Pages: 245
Published: 2009
France has just fallen to the Nazis. Britain is under siege. As BBC bulletins grow more and more grim, residents of Jersey know they cannot expect help from anyone. Thousands of them abandon their homes, trying to evacuate before the first of the German planes whine overhead. Not long after the mass exodus, the Germans invade and begin to impose Nazi doctrine on the vanquished people of Jersey. Marlene Zimmer, a shy clerk at the Aliens Office, is forced to register her friends and neighbours as Jews while hiding her own heritage. Eventually, after being spotted at her Jewish father's gravestone, she decides she must flee to avoid persecution, and after a final act of rebellion against her anti-Semitic employer, she disappears. Layers of disturbing history unfold as we chart Marlene's transformation from unassuming office worker to active Resistance member under the protection of Surrealist artists Claude Cahun and Marcel Moore.
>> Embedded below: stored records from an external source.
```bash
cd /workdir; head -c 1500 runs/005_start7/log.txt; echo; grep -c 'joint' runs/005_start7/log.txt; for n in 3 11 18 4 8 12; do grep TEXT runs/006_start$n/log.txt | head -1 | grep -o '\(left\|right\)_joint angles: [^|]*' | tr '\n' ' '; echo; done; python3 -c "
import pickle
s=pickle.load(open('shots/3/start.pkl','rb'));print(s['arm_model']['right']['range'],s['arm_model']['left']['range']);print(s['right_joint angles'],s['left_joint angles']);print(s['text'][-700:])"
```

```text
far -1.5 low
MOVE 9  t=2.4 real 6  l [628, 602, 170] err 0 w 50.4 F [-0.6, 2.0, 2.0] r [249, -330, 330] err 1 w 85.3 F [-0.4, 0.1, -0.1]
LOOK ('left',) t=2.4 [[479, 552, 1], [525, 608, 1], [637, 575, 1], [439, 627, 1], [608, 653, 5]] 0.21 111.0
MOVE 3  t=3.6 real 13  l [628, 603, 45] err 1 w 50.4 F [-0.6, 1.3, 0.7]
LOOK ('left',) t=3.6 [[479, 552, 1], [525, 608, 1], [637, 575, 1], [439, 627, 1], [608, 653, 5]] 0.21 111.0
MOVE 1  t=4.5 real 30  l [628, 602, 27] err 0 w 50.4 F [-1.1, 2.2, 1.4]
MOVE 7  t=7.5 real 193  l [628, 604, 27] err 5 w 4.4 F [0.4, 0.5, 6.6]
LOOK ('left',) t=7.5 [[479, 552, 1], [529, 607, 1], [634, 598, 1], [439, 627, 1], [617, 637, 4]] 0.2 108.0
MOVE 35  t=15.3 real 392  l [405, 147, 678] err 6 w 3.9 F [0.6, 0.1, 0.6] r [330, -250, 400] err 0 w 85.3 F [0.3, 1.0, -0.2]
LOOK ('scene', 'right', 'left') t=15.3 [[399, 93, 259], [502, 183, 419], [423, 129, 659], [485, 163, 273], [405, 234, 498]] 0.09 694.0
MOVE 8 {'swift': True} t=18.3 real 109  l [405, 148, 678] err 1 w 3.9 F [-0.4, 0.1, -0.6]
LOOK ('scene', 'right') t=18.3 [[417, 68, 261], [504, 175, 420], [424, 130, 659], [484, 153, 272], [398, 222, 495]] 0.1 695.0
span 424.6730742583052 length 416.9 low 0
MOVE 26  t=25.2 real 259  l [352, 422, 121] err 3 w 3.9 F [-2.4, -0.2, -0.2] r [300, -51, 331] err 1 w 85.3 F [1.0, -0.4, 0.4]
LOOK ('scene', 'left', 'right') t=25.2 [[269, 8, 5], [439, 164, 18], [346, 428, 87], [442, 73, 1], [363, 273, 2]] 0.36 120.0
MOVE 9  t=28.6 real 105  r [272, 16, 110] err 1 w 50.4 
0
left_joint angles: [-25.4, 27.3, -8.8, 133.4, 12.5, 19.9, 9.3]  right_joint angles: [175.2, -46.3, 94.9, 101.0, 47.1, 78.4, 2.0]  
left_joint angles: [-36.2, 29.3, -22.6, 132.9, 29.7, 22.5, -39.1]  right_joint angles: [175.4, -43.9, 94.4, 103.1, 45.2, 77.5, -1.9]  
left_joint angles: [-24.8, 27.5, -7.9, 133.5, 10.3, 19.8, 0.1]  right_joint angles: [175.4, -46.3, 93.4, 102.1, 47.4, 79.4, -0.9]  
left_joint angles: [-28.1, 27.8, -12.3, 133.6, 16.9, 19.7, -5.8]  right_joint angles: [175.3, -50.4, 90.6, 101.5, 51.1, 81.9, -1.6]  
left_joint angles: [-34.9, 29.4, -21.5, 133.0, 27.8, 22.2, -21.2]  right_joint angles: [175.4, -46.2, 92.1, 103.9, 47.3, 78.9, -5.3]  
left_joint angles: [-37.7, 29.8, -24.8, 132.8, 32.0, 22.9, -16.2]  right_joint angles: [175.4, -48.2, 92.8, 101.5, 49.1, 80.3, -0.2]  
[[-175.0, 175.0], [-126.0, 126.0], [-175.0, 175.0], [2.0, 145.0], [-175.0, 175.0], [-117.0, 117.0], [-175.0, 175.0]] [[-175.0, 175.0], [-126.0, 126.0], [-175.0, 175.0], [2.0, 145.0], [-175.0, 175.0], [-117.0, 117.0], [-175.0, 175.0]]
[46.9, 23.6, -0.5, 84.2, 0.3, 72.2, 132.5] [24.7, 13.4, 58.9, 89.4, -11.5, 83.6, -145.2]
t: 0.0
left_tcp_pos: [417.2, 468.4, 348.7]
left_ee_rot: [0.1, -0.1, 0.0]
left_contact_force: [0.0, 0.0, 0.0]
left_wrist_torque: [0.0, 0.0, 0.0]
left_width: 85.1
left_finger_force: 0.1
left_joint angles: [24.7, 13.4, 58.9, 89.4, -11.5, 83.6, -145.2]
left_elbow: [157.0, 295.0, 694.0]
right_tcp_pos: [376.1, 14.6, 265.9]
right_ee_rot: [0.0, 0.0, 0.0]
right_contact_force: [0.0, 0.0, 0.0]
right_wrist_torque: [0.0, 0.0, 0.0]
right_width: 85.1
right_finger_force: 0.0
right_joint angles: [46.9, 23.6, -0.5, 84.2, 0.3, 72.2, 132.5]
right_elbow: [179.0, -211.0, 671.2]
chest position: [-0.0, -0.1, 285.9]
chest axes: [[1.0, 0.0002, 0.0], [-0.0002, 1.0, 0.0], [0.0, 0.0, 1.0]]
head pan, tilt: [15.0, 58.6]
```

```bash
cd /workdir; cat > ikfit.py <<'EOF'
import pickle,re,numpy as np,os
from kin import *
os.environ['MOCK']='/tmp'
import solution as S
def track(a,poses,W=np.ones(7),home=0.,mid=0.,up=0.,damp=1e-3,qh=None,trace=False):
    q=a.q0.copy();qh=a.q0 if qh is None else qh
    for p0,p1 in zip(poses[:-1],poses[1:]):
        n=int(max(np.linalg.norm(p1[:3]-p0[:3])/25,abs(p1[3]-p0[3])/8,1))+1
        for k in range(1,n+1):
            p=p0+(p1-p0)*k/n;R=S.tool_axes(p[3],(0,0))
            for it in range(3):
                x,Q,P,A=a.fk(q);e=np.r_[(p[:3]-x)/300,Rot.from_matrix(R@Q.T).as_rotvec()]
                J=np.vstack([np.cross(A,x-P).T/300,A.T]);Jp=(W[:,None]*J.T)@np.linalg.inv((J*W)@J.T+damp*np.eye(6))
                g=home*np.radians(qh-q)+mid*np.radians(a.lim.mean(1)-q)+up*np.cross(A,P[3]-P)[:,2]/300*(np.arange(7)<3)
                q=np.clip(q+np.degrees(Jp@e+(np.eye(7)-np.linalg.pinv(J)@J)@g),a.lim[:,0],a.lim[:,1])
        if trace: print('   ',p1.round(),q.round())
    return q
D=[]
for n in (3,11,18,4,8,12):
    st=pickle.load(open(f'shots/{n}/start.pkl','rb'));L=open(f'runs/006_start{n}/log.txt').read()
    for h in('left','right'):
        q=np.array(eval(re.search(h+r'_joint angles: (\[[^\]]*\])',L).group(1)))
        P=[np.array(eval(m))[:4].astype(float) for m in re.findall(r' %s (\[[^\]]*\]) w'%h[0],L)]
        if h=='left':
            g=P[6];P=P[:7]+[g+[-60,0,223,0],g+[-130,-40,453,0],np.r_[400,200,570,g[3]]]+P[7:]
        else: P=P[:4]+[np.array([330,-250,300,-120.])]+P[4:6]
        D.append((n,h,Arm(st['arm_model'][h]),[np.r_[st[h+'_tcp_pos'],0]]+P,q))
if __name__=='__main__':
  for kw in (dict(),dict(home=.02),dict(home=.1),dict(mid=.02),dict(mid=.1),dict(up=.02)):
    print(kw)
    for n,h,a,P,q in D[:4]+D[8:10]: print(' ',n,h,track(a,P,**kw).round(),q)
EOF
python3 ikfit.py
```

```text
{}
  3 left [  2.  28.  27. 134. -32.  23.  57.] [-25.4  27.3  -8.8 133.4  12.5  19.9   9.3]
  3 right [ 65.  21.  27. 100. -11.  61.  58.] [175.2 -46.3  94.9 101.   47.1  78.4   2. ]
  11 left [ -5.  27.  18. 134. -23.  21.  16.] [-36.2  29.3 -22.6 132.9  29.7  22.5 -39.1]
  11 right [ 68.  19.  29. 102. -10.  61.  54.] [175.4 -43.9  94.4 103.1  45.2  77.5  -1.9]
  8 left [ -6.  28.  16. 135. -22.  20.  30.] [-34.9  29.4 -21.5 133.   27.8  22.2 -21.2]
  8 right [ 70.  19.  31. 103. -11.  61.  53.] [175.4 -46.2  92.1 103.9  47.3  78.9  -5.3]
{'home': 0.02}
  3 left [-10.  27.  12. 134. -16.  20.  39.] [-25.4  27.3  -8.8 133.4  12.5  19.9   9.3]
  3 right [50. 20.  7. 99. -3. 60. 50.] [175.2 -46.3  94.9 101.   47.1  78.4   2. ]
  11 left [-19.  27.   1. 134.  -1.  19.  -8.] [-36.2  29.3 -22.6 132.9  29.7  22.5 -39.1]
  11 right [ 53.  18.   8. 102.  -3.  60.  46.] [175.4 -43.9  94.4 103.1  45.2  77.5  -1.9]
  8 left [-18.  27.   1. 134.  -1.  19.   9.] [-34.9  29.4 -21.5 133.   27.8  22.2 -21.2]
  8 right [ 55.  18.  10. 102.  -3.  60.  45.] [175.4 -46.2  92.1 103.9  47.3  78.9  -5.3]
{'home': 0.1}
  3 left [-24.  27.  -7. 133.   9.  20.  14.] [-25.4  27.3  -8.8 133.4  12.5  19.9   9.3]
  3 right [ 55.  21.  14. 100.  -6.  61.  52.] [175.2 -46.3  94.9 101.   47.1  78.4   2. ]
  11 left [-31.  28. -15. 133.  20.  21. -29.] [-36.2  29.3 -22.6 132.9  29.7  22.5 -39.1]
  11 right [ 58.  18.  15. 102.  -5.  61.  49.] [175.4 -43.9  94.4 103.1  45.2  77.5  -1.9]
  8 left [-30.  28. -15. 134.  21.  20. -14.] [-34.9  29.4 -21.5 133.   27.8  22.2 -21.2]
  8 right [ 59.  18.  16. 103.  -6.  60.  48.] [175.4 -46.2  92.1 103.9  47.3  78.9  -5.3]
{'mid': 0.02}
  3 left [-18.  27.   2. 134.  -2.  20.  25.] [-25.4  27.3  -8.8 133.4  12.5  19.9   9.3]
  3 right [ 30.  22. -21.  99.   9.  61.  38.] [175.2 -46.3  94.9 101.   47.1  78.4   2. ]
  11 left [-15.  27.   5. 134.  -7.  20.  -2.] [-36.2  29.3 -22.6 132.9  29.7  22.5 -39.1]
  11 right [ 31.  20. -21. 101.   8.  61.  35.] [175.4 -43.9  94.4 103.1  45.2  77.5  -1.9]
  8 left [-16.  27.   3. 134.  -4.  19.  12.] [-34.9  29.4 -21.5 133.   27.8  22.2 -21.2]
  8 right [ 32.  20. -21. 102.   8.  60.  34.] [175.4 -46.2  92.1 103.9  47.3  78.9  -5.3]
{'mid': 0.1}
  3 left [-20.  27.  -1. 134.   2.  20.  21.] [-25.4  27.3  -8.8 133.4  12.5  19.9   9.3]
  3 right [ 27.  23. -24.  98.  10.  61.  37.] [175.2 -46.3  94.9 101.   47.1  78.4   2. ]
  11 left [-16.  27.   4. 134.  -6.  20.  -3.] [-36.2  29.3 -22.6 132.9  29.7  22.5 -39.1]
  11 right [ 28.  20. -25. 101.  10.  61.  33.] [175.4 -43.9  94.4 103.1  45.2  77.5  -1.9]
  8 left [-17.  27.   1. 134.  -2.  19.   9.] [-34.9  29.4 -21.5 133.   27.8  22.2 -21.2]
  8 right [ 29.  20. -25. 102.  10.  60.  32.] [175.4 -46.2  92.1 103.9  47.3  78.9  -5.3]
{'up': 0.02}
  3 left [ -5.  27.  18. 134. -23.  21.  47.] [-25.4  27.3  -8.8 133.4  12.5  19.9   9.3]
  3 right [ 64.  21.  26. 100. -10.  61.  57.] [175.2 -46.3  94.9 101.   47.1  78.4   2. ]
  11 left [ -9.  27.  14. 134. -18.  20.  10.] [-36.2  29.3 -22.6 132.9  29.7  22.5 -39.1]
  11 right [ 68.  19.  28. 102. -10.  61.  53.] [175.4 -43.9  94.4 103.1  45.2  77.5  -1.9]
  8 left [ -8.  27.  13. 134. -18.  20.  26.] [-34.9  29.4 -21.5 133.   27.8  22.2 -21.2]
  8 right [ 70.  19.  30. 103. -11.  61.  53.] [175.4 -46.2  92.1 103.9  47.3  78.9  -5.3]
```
Drawn from authentic World War II documents, broadcasts and private letters, "War on the Margins" tells of an often-overlooked and crucial battlefield during World War II.
This book has similarities with the Guernsey pie book, they both deal with the occupation of the Channel Islands. And it's something I have not heard much about at all.
Marlene Zimmer has stayed behind on Jersey when the Germans come and soon things get really bad. All sort of restrictions are put on Jews, and her being one makers her scared so she runs away. She meets two women who have their own resistance and joins them. Hers is not the only POV, we also gets to follow some other people. Peter, a Polish slaveworker who is being worked to death on the island. A Jewish woman on the run, a German soldier who hates what they are doing to the people, and a few others. The war is seen through their eyes.
This was a good book about the war, I enjoyed it, and I was also horrified by it. The cruel of the Germans towards their slaves, and especially the Eastern European ones because those were so pure, the crazy bureaucracy towards Jews, and of course later what happened. Even the German soldiers had it bad. Everyone on the island was starving. They had to live on rats and whatever they could find. War is hell, and here that was true. I can't imagine what it would be hiding in a cellar for years and wondering when the soldiers would come to take you away. You always know there will be cruelty and inhumanity and I always wonder how people could be so evil. But there is also hope and the goodness of mankind. People who hid Jews, and slaver workers on the run. Farmers who left out food for the hungry. Stories that bring you hope.
The different POVS worked, and they were all interesting to follow. There was also the interesting concept of doing something right, that then might have been wrong, so what is the right thing to do? Might sound confusing, but read and see.
Like I said before, I have heard way too little about this, and in a way it was like the people felt. They listened to the radio but never heard anything about their own plight.